Tovolar's Huntmaster

With so much acceleration, I also moved the Tovolar’s Huntmasters, which were in the sideboard of both Mono-Green❄ and Gruul, to the maindeck. They’re great in midrange mirrors as a trump to almost any battlefield, but with the ability to cast it as early as Turn 3, I’m no longer afraid of having them clog my hand too often in aggressive matchups.

This list still has plenty of inherent card advantage to grind through decks with lots of removal, but it’s certainly geared towards beating other midrange decks with a premium selection of hard to answer, evasive, and efficient threats. The tricky part is making the mana work, but the new cycle of dual lands helps there quite a bit. You can play one tapped on Turn 1 in many games, so I’m comfortable playing six or seven. You just have to bias the rest of your non-Pathway lands towards green to make Jaspera Sentinel castable. That’s why I went with Lair of the Hydra as a creature-land over Den of the Bugbear, which has some good synergy with Immersturm Predator and Esika’s Chariot.

Cards with high floors may not draw as much attention and hype as those with high ceilings, but they tend to win a lot of games.

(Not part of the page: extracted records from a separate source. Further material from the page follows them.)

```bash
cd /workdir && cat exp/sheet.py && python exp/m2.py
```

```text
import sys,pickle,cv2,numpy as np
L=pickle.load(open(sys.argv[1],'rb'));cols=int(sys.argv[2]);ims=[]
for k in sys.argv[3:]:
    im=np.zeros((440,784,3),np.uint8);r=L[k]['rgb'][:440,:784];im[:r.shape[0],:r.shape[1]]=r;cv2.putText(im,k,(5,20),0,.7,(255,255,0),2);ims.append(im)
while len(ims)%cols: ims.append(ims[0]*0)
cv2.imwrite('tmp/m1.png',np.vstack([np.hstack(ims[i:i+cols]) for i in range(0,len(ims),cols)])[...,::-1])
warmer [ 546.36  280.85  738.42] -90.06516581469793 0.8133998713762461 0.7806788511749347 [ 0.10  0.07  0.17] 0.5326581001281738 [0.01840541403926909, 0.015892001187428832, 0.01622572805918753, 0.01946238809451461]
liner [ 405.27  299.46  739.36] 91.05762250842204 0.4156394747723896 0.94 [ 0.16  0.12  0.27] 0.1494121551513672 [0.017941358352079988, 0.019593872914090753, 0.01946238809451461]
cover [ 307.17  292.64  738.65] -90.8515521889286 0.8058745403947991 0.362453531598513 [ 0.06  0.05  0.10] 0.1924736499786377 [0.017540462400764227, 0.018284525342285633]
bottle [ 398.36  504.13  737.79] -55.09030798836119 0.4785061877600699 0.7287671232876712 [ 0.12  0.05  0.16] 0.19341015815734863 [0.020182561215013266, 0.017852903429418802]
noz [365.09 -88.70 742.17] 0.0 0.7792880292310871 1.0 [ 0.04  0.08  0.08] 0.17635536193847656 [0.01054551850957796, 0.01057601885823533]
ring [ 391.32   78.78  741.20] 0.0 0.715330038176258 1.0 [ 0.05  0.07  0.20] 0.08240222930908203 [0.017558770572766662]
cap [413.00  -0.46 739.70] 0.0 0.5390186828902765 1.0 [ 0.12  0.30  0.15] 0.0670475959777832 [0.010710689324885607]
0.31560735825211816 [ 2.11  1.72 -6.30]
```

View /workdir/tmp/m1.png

None of these decks maximize the synergies from Innistrad: Midnight Hunt, but they’re flexible, resilient, and capable of running away with games early. In each case, Briarbridge Tracker is the glue that holds them together, offering a bridge between the early threats and the game-ending four- and five-mana creatures. It’s not flashy, but I’m confident it will be effective in this Standard season, especially when it’s supporting Esika’s Chariot.